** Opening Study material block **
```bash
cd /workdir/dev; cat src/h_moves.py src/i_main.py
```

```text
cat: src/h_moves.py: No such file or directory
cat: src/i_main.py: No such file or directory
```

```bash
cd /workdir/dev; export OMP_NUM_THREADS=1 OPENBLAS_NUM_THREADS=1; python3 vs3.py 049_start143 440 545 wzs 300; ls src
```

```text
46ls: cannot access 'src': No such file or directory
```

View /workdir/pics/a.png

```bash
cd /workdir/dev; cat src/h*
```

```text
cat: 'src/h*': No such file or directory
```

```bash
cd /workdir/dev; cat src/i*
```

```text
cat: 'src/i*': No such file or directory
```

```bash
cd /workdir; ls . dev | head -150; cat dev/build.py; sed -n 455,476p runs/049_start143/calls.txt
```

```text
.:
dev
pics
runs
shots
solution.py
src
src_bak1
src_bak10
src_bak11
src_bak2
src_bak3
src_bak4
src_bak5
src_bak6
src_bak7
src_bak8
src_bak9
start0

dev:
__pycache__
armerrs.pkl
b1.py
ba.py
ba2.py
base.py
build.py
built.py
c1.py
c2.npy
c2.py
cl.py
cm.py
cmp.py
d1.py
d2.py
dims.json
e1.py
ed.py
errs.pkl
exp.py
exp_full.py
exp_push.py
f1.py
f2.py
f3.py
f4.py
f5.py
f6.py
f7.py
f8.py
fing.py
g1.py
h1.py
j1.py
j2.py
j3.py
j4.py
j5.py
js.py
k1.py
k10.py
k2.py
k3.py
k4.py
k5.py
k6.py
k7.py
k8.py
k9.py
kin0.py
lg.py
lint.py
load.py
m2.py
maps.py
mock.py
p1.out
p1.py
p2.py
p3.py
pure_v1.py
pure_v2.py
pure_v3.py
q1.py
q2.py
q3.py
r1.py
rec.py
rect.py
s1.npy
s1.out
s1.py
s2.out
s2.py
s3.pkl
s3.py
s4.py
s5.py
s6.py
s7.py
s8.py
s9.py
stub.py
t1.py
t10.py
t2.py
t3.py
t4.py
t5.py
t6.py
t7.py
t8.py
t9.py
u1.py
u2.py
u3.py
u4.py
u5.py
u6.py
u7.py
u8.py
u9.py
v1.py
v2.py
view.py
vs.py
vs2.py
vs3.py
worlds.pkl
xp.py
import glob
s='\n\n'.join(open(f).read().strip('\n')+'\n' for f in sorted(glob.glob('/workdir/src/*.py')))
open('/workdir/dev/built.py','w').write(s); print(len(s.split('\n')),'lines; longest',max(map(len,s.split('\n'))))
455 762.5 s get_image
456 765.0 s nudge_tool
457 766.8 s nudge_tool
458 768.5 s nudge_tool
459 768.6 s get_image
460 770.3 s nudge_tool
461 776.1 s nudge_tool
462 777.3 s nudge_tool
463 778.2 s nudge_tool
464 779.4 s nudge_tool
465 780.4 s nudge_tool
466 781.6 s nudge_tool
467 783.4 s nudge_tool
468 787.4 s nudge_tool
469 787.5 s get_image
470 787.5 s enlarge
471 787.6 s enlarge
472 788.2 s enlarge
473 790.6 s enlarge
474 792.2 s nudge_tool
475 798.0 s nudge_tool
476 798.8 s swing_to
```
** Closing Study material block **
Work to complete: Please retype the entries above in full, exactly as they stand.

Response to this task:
```bash
cd /workdir/dev; cat src/h_moves.py src/i_main.py
```

```text
cat: src/h_moves.py: No such file or directory
cat: src/i_main.py: No such file or directory
```

```bash
cd /workdir/dev; export OMP_NUM_THREADS=1 OPENBLAS_NUM_THREADS=1; python3 vs3.py 049_start143 440 545 wzs 300; ls src
```

```text
46ls: cannot access 'src': No such file or directory
```

View /workdir/pics/a.png

```bash
cd /workdir/dev; cat src/h*
```

```text
cat: 'src/h*': No such file or directory
```

```bash
cd /workdir/dev; cat src/i*
```

```text
cat: 'src/i*': No such file or directory
```

```bash
cd /workdir; ls . dev | head -150; cat dev/build.py; sed -n 455,476p runs/049_start143/calls.txt
```

```text
.:
dev
pics
runs
shots
solution.py
src
src_bak1
src_bak10
src_bak11
src_bak2
src_bak3
src_bak4
src_bak5
src_bak6
src_bak7
src_bak8
src_bak9
start0

dev:
__pycache__
armerrs.pkl
b1.py
ba.py
ba2.py
base.py
build.py
built.py
c1.py
c2.npy
c2.py
cl.py
cm.py
cmp.py
d1.py
d2.py
dims.json
e1.py
ed.py
errs.pkl
exp.py
exp_full.py
exp_push.py
f1.py
f2.py
f3.py
f4.py
f5.py
f6.py
f7.py
f8.py
fing.py
g1.py
h1.py
j1.py
j2.py
j3.py
j4.py
j5.py
js.py
k1.py
k10.py
k2.py
k3.py
k4.py
k5.py
k6.py
k7.py
k8.py
k9.py
kin0.py
lg.py
lint.py
load.py
m2.py
maps.py
mock.py
p1.out
p1.py
p2.py
p3.py
pure_v1.py
pure_v2.py
pure_v3.py
q1.py
q2.py
q3.py
r1.py
rec.py
rect.py
s1.npy
s1.out
s1.py
s2.out
s2.py
s3.pkl
s3.py
s4.py
s5.py
s6.py
s7.py
s8.py
s9.py
stub.py
t1.py
t10.py
t2.py
t3.py
t4.py
t5.py
t6.py
t7.py
t8.py
t9.py
u1.py
u2.py
u3.py
u4.py
u5.py
u6.py
u7.py
u8.py
u9.py
v1.py
v2.py
view.py
vs.py
vs2.py
vs3.py
worlds.pkl
xp.py
import glob
s='\n\n'.join(open(f).read().strip('\n')+'\n' for f in sorted(glob.glob('/workdir/src/*.py')))
open('/workdir/dev/built.py','w').write(s); print(len(s.split('\n')),'lines; longest',max(map(len,s.split('\n'))))
455 762.5 s get_image
456 765.0 s nudge_tool
457 766.8 s nudge_tool
458 768.5 s nudge_tool
459 768.6 s get_image
460 770.3 s nudge_tool
461 776.1 s nudge_tool
462 777.3 s nudge_tool
463 778.2 s nudge_tool
464 779.4 s nudge_tool
465 780.4 s nudge_tool
466 781.6 s nudge_tool
467 783.4 s nudge_tool
468 787.4 s nudge_tool
469 787.5 s get_image
470 787.5 s enlarge
471 787.6 s enlarge
472 788.2 s enlarge
473 790.6 s enlarge
474 792.2 s nudge_tool
475 798.0 s nudge_tool
476 798.8 s swing_to
```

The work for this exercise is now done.